Le passage en version 1.0 du célèbre extraction shooter ne s'est pas fait sans douleur. Face à la grogne des joueurs et à une accumulation de problèmes techniques, les développeurs montent au créneau pour tenter de calmer le jeu et redresser la barre.
L'attente était immense, mais la réalité du terrain s'est avérée brutale pour les vétérans comme pour les néophytes. La sortie officielle d'
Escape From Tarkov, censée marquer l'aboutissement de longues années de développement,
s'est transformée en parcours du combattant pour une grande partie de la communauté. Entre files d'attente interminables et instabilité chronique,
le lancement a souffert de lacunes techniques majeures. Conscient de la déception engendrée, le studio Battlestate Games a brisé le silence pour présenter ses excuses et détailler son plan de bataille pour les semaines à venir.
Un mea culpa nécessaire face à la saturation des serveurs
La première urgence concernait l'accessibilité même au titre. Victime de son succès, l'infrastructure n'a pas tenu le choc face à l'afflux massif de joueurs simultanés. Nikita Buyanov, le directeur du jeu, a pris la parole sur les
réseaux sociaux pour rassurer la base de fans.
La priorité absolue est actuellement l'ajout de nouveaux serveurs à travers le monde afin de réduire drastiquement les temps de matchmaking qui exaspèrent la communauté.
Le lancement a été rude, c'est certain, et nous en sommes désolés. Mais nous sommes déterminés à continuer de nous battre pour faire triompher le bon sur le mauvais. [...] Nous devons enfin résoudre ces problèmes de performance, ce code obsolète et ces bugs hérités du passé qui subsistent. Oui, beaucoup de choses ont été corrigées dans la version finale, mais ce n'est pas suffisant.
Au-delà de la simple capacité d'accueil, c'est tout le code réseau et la stabilité globale qui sont sur la table d'opération. Le dirigeant ne se cache pas derrière des excuses vagues et admet que certains problèmes sont profonds, datant même des premières phases alpha du projet. Ces «
vieux démons » techniques ont malheureusement survécu jusqu'à la version 1.0, ternissant l'expérience finale.

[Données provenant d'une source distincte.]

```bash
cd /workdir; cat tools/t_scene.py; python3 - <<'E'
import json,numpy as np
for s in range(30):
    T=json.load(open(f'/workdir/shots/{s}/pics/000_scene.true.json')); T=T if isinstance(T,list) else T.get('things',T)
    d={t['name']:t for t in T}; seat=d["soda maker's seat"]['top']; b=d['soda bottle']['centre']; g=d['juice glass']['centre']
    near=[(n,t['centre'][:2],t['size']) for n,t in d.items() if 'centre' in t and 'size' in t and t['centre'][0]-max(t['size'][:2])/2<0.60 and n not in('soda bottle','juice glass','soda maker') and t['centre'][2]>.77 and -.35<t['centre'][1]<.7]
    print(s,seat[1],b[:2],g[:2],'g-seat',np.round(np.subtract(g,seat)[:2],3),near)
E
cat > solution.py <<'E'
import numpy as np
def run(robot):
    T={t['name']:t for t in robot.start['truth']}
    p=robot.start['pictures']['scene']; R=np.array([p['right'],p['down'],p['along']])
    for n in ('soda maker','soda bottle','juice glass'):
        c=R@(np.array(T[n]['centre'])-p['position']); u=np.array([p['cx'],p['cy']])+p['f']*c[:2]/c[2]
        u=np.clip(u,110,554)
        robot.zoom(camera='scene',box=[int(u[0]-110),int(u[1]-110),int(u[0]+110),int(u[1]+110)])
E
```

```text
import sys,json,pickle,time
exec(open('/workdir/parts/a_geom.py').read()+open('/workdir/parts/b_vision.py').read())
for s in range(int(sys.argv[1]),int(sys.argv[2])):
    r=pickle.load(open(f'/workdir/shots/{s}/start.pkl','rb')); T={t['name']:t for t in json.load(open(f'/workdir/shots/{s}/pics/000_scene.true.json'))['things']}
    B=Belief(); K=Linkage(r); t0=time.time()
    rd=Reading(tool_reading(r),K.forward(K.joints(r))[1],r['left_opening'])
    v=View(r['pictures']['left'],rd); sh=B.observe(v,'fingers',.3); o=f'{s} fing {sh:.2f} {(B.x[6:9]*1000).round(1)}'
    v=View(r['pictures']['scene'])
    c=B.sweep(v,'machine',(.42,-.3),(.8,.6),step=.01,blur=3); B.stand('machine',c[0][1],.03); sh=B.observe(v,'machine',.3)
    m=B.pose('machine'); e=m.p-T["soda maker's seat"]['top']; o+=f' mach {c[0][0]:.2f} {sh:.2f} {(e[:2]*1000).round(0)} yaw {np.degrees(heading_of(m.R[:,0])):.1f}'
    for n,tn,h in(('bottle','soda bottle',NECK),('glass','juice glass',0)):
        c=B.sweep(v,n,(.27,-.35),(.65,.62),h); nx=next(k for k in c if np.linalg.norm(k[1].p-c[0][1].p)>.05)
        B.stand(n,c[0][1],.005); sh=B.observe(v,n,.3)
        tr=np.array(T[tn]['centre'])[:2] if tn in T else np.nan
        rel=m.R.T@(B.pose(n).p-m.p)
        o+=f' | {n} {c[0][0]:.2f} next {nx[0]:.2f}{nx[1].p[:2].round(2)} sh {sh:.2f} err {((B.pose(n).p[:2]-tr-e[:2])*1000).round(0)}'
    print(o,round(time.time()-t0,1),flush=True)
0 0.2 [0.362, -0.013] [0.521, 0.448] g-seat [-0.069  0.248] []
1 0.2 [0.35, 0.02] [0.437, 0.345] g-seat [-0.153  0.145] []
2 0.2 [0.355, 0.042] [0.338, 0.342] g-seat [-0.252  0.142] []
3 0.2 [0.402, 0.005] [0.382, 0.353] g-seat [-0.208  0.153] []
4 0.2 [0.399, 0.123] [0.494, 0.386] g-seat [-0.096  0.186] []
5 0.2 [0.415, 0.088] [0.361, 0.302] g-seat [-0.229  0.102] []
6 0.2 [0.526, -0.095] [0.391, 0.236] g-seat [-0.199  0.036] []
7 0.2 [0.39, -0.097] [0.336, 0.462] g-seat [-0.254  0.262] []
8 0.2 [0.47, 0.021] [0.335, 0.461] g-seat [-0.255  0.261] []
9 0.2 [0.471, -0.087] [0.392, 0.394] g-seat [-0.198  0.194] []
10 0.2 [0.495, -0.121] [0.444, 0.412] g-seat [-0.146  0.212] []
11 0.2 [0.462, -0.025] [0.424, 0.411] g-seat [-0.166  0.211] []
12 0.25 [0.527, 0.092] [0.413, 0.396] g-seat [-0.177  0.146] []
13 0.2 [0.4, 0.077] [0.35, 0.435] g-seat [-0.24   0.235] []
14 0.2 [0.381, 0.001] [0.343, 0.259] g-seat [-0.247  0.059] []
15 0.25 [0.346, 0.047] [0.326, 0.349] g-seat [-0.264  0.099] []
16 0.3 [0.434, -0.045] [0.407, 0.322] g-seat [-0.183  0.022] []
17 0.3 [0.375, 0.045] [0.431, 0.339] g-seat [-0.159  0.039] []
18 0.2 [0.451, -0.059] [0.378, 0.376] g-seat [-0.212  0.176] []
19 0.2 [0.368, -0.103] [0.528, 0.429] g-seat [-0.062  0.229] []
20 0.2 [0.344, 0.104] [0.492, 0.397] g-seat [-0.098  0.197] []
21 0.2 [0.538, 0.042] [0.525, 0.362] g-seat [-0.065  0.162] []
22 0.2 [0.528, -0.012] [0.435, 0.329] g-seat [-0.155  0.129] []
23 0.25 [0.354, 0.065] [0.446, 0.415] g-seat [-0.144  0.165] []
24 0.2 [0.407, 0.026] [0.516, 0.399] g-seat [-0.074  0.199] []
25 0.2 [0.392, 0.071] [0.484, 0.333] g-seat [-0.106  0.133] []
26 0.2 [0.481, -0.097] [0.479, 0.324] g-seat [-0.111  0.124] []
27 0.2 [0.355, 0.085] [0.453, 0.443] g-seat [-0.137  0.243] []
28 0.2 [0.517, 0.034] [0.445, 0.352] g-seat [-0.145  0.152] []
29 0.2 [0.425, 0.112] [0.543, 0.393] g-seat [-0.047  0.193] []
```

Des correctifs techniques et des cadeaux pour patienter
Outre les problèmes de serveurs, le studio s'attaque à des dysfonctionnements plus spécifiques qui nuisent à l'expérience utilisateur. Une
communication officielle publiée sur Steam confirme que des correctifs sont en cours de développement pour régler les soucis de téléchargement, que ce soit via la plateforme de Valve ou le launcher propriétaire BSG.
Les développeurs ciblent également l'infâme erreur 228 qui survient lors des interactions avec les marchands, ainsi que divers bugs d'éclairage dans les menus de commerce.
En attendant le déploiement de ces patchs, une solution temporaire est conseillée aux utilisateurs de cartes graphiques NVIDIA puisqu'il est recommandé de désactiver l'option NVIDIA Smooth Motion, identifiée comme une cause potentielle de crashs au lancement du jeu. Pour se faire pardonner de ces débuts houleux,
Battlestate Games a annoncé l'arrivée de compensations in-game dans un « futur proche ».
Les joueurs recevront les ensembles Bear Classic et USEC Night Patrol. Pour ceux possédant déjà ces équipements cosmétiques, une somme équivalente en crédits du jeu sera créditée.
Un accueil critique en demi-teinte et des projets d'avenir
Ces mesures d'urgence interviennent dans un contexte tendu. L'arrivée du titre sur Steam a exposé le jeu à un nouveau public, et la sanction a été immédiate : les évaluations affichent actuellement des évaluations « Plutôt négatives », avec seulement 32 % d'avis positifs.
Malgré cette tempête, le studio regarde vers l'horizon et n'abandonne pas ses ambitions d'extension. Nikita Buyanov a réitéré l'intérêt du studio pour un portage sur consoles, bien que le défi principal reste l'adaptation de l'interface complexe et des nombreuses commandes du jeu au format manette.
La route est encore longue pour que la version 1.0 d'Escape From Tarkov soit à la hauteur des espérances placées en elle. Si la bonne volonté des développeurs semble réelle, seule l'efficacité des prochains correctifs permettra de restaurer pleinement la confiance des opérateurs déployés sur le terrain.